Yo no me atrevo a predecirle si llegó el momento de correr a comprar oro, o si ya cabe imaginar el mundo sin la excepcionalidad del dólar, pero sí le quiero proponer que adopte una visión más integral del asunto. Mire, Shakespeare puede ser su punto de partida: “Hay más cosas en el cielo y la tierra, Horacio, de las que se sueñan en tu filosofía.” Prepárese entonces para disfrutar de una obra cuya trama gira alrededor de uno de los temas que más le interesó: el apetito de los seres humanos por el poder, los hilos visibles e invisibles que lo mueven. Y expóngase a un escenario sui generis: los personajes centrales representan fuerzas capaces, porque tienen poder, de imprimir al funcionamiento de los mercados la racionalidad que le sirve a sus intereses y no a la sociedad en su conjunto. Que suba el telón.

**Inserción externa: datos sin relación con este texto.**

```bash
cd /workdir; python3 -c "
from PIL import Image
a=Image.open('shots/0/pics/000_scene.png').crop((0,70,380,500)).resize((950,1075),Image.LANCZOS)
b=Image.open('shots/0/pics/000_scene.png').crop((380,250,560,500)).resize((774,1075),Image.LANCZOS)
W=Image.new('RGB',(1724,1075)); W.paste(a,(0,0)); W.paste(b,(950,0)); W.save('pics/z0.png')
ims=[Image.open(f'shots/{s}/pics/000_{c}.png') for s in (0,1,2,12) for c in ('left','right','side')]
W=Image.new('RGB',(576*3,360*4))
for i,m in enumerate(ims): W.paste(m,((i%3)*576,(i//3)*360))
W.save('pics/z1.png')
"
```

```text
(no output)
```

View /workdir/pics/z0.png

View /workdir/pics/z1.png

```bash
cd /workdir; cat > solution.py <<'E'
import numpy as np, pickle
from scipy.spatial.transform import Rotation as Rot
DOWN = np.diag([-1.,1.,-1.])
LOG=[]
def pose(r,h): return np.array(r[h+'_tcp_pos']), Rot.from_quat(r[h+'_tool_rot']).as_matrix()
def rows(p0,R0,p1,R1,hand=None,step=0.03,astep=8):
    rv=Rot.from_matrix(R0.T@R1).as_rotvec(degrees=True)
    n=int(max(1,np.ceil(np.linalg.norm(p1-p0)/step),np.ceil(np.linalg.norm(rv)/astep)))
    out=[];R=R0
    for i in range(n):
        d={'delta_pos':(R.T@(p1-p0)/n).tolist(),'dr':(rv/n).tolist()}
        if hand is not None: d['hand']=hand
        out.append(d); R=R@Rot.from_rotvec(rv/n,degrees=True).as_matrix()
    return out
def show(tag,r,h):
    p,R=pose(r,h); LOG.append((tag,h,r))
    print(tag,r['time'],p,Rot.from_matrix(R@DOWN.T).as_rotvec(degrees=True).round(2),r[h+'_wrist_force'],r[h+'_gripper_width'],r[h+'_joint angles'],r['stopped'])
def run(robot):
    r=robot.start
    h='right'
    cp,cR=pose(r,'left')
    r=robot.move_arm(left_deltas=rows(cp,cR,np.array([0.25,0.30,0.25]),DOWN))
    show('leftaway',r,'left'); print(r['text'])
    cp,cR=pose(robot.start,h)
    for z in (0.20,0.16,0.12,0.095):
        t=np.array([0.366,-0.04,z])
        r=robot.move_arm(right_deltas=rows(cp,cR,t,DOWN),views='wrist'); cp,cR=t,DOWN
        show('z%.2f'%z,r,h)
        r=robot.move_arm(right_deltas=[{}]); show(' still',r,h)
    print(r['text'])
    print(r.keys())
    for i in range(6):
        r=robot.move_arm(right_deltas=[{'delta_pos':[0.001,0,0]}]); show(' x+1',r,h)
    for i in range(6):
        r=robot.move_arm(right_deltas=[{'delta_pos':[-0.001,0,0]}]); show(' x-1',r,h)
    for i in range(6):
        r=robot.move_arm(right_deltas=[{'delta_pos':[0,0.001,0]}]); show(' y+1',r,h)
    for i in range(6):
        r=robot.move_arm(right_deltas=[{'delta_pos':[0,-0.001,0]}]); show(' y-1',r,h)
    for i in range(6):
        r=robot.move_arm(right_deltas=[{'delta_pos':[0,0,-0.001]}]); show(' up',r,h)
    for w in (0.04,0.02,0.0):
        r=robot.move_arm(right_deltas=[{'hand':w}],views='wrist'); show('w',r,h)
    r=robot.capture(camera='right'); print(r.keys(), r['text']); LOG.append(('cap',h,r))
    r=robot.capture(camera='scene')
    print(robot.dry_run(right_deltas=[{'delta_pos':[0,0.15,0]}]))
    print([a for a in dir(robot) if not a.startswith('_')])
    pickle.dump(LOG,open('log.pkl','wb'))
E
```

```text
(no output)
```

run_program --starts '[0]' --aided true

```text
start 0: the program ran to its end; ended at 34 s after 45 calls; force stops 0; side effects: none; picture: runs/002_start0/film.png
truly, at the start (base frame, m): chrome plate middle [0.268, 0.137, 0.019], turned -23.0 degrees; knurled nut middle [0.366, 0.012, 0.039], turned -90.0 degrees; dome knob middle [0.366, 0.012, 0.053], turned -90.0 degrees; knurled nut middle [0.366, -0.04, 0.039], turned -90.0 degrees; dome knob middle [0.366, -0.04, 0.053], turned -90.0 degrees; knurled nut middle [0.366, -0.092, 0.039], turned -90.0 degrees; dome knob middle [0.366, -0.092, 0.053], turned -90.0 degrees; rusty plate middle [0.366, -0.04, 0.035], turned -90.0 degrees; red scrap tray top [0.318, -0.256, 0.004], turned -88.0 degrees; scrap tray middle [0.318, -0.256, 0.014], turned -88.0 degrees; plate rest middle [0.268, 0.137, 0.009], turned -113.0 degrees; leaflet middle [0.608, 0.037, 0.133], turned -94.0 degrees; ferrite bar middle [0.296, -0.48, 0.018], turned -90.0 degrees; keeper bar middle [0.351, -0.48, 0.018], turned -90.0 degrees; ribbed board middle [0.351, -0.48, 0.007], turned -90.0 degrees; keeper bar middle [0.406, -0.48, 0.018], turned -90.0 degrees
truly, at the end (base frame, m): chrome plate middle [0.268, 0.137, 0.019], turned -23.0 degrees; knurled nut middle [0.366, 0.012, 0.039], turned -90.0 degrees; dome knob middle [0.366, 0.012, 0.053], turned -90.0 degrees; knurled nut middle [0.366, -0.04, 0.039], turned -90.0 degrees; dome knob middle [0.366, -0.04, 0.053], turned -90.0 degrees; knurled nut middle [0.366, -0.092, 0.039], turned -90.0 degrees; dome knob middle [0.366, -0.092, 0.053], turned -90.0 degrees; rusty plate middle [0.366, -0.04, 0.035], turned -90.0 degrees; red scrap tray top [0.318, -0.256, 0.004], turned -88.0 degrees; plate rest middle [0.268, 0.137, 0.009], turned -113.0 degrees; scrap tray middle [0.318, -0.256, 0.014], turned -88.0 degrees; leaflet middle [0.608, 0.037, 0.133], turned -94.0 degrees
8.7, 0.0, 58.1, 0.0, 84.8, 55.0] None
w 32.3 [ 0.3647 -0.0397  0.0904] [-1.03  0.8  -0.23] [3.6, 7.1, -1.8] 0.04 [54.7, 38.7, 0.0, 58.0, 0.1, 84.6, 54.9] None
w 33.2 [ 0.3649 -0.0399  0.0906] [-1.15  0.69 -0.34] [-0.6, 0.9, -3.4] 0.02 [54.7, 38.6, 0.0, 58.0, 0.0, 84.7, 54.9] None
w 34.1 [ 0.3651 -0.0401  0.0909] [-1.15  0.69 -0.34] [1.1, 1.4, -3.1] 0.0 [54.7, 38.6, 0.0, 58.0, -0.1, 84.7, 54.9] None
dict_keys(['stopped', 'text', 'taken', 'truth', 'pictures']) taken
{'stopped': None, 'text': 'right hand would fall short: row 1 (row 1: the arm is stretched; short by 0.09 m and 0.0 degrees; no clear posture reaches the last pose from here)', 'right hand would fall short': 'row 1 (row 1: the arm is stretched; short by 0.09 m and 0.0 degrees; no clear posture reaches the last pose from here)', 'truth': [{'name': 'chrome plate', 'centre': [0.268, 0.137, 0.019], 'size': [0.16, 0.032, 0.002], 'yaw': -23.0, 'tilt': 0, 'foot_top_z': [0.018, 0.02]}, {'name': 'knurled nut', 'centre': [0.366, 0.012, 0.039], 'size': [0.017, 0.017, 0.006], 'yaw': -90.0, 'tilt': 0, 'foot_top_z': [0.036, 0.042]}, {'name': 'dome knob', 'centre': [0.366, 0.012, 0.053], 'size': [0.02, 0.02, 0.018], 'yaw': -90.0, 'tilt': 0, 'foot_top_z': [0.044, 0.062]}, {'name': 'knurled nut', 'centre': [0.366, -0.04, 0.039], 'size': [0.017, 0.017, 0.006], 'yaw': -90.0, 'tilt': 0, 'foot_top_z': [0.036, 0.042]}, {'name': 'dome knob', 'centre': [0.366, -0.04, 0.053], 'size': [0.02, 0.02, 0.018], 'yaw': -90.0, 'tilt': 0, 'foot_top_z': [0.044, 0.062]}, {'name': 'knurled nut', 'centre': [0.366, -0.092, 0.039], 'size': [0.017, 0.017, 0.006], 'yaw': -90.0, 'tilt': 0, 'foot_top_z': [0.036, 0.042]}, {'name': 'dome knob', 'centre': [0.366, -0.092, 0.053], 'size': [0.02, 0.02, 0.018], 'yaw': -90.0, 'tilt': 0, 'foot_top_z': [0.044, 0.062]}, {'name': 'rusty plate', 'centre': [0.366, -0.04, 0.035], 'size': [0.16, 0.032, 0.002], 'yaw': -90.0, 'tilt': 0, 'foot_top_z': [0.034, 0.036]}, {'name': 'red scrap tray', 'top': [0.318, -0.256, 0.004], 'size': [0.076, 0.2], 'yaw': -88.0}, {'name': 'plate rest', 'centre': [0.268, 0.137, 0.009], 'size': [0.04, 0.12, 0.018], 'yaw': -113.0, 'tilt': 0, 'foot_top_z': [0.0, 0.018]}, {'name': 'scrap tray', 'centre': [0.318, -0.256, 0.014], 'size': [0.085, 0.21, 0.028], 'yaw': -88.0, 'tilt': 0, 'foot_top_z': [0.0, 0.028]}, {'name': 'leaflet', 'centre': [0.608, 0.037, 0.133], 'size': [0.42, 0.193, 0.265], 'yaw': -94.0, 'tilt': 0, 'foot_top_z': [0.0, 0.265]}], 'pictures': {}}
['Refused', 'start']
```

La pieza introduce lo que es fácil de reconocer: Estados Unidos se configura al momento como la indiscutida potencia financiera mundial, pero pregúntese de inmediato si se comporta de un modo que apuntala y fomenta los intereses de todos los dispuestos a conceder al dólar el privilegio de moneda reserva. Observe que un personaje críticamente importante, China, nunca hubiera podido hacer crecer sus industrias de un modo tan rápido y espectacular sin el predominio y preferencia por el dólar. Reflexione: ¿sigue vigente esta convergencia de intereses? Tanta emisión inorgánica del dólar sugeriría que Estados Unidos y los tenedores de sus bonos han entrado a una etapa conflictiva, ¿verdad? Pero no se apresure, identifique y aprenda bien las líneas del personaje central de la obra: la gran banca comercial. Preste atención, especialmente, a lo que esconde esa desfachatez llamada flexibilización cuantitativa, esa política obscena e injustificable que otro personaje, la Reserva Federal, ha puesto a su servicio: con cada aviso o rumor de su próximo término, las tasas de interés se disparan; el dólar por tanto se aprecia, pero el problema es que se derrumban el precio de los bonos y, con ello, la rentabilidad de la gran banca. Y también desde luego la de los inversores, entre ellos China, que los tienen en cartera. Piense que este país bien puede estar apoyando, no importa si a regañadientes, un status quo que mantiene la preeminencia del dólar y, de paso, los privilegios y la primacía de la banca norteamericana. Medite que en esta difícil coyuntura actual, la alternativa significaría hundirse con ella.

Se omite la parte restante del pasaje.